More recent work has explored the trade-offs between relaxation quality and computational efficiency. The symmetric formulation improves the linear programming relaxation by distinguishing the direction of edge mappings, though this comes at the cost of additional variables. Reduced formulations achieve a middle ground by aggregating variables to decrease problem size while attempting to maintain solution quality through techniques such as counting edges incident to mapped vertices.

The polyhedral approach underlying these integer programming methods involves identifying valid inequalities and facet-defining constraints for the associated polytope. These constraints can be incorporated into branch and cut algorithms to improve solution times. Computational studies have revealed that the relative performance of different formulations depends on the structure of the input graphs, with smaller formulations typically exploring more nodes per second during search but potentially suffering from weaker linear relaxations.

Simulated annealing approaches have been developed for large-scale instances of the problem, particularly for biological network alignment. These methods typically combine local search with perturbation strategies to escape local optima. One such algorithm uses iterated local search with a pheromone-based perturbation strategy adapted from ant colony optimization, and has been applied successfully to protein-protein interaction networks with thousands of vertices.

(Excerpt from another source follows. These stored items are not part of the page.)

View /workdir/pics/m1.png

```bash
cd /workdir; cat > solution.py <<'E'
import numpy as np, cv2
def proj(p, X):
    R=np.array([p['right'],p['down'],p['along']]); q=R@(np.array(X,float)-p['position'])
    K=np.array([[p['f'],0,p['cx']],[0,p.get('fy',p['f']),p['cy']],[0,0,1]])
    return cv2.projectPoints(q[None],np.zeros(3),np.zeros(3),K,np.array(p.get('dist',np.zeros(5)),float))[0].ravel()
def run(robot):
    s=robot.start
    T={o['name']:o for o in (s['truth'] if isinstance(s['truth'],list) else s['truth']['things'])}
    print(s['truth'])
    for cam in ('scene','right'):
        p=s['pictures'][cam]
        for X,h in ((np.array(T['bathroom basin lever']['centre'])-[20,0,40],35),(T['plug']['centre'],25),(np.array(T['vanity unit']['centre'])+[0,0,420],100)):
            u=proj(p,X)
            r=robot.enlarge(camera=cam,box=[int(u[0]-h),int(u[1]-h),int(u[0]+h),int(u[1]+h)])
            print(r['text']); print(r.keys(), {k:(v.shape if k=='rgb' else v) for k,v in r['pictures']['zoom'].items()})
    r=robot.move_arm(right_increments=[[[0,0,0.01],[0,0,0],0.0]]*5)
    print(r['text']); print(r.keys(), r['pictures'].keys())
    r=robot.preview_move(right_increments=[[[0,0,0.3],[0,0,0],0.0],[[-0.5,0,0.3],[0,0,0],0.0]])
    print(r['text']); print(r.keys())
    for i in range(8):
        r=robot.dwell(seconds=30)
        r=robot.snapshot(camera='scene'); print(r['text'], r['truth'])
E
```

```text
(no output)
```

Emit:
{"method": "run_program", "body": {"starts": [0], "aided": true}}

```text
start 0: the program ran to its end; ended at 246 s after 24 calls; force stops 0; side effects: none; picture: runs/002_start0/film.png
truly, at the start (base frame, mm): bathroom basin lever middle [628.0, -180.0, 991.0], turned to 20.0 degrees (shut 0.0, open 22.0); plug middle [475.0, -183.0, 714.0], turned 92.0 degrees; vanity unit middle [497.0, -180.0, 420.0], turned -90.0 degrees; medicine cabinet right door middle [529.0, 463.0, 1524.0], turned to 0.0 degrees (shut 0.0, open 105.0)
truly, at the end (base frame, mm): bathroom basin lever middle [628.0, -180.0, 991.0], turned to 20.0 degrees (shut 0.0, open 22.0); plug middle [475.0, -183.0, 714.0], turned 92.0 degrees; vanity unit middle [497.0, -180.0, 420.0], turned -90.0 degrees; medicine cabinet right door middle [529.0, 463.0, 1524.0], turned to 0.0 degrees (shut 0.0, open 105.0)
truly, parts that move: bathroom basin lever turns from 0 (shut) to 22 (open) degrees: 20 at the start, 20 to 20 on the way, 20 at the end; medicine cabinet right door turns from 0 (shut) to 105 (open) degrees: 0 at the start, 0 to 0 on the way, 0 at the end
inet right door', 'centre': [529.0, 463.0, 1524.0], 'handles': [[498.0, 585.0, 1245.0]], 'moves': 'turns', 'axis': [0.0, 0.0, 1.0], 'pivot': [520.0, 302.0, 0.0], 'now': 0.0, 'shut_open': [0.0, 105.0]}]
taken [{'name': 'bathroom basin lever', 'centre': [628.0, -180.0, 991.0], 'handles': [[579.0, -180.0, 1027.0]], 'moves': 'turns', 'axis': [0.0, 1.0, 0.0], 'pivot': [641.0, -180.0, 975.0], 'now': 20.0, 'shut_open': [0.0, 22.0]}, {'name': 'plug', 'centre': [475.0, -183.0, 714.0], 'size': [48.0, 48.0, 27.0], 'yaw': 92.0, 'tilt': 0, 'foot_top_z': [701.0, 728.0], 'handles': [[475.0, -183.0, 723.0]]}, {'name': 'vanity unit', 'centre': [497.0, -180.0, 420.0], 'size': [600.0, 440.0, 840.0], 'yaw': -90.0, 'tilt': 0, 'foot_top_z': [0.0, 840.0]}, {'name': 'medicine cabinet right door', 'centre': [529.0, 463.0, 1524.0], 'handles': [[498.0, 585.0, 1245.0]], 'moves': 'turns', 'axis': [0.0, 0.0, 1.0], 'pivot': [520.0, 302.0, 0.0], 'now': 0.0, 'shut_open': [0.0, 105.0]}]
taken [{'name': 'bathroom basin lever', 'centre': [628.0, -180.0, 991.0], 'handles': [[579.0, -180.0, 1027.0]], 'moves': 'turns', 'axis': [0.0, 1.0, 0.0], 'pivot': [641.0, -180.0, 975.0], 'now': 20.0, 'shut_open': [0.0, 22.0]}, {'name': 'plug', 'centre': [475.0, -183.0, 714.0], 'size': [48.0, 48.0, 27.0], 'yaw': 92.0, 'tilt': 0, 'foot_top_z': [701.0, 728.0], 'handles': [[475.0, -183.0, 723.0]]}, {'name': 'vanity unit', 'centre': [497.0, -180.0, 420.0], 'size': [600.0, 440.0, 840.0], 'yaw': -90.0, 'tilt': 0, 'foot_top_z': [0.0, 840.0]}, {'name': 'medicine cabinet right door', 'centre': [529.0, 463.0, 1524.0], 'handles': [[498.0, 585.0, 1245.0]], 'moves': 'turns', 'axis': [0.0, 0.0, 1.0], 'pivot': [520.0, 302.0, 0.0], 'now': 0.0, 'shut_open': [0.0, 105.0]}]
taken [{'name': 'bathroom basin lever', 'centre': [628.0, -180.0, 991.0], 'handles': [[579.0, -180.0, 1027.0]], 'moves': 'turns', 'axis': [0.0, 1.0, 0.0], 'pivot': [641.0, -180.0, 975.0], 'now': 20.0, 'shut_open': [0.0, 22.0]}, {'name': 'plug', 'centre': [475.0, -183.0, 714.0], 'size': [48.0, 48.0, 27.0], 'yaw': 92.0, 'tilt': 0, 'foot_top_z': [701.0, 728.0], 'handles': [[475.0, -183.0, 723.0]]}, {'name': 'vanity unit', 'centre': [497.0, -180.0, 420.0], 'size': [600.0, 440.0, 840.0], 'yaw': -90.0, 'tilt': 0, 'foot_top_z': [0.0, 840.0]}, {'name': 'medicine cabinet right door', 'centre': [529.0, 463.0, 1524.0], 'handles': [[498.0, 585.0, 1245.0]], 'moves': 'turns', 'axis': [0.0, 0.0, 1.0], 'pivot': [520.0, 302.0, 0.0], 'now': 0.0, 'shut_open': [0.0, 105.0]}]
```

While the MCCES problem is NP-hard for general graphs, polynomial-time algorithms have been developed for restricted graph classes:

- For trees, the problem can be solved in polynomial time using maximum weight matching in bipartite graphs.

- For outerplanar graphs of bounded degree, a polynomial-time dynamic programming algorithm exists with time complexity $O(n^{4D+4})$, where $D$ is the maximum vertex degree and $n$ is the number of vertices. The algorithm uses the concept of "blades" and configurations to handle decompositions of biconnected components.

- For almost trees of bounded degree (graphs where each biconnected component has at most a constant number of edges beyond a spanning tree), polynomial-time algorithms are known.

The problem remains NP-hard for outerplanar graphs of unbounded degree and for partial k-trees of bounded degree when $k \geq 11$.

It is notable that outerplanar graph structures are particularly relevant for chemistry applications, as approximately 94% of chemical compounds in the NCI database have outerplanar graph structures.

== Related problems ==
The maximum common edge subgraph problem should be distinguished from the maximum common subgraph isomorphism problem, which maximizes the number of vertices (in induced subgraphs) rather than edges. The vertex-maximizing version requires that both edges and non-edges be preserved in the mapping.

The multiple maximum common edge subgraph problem (or multi-MCES) generalizes the problem to more than two graphs. Given a set of graphs, the goal is to find a graph that is isomorphic to a subgraph of each input graph with the maximum number of edges. This variant is particularly relevant for comparing multiple biological networks simultaneously, such as finding conserved structures across multiple species.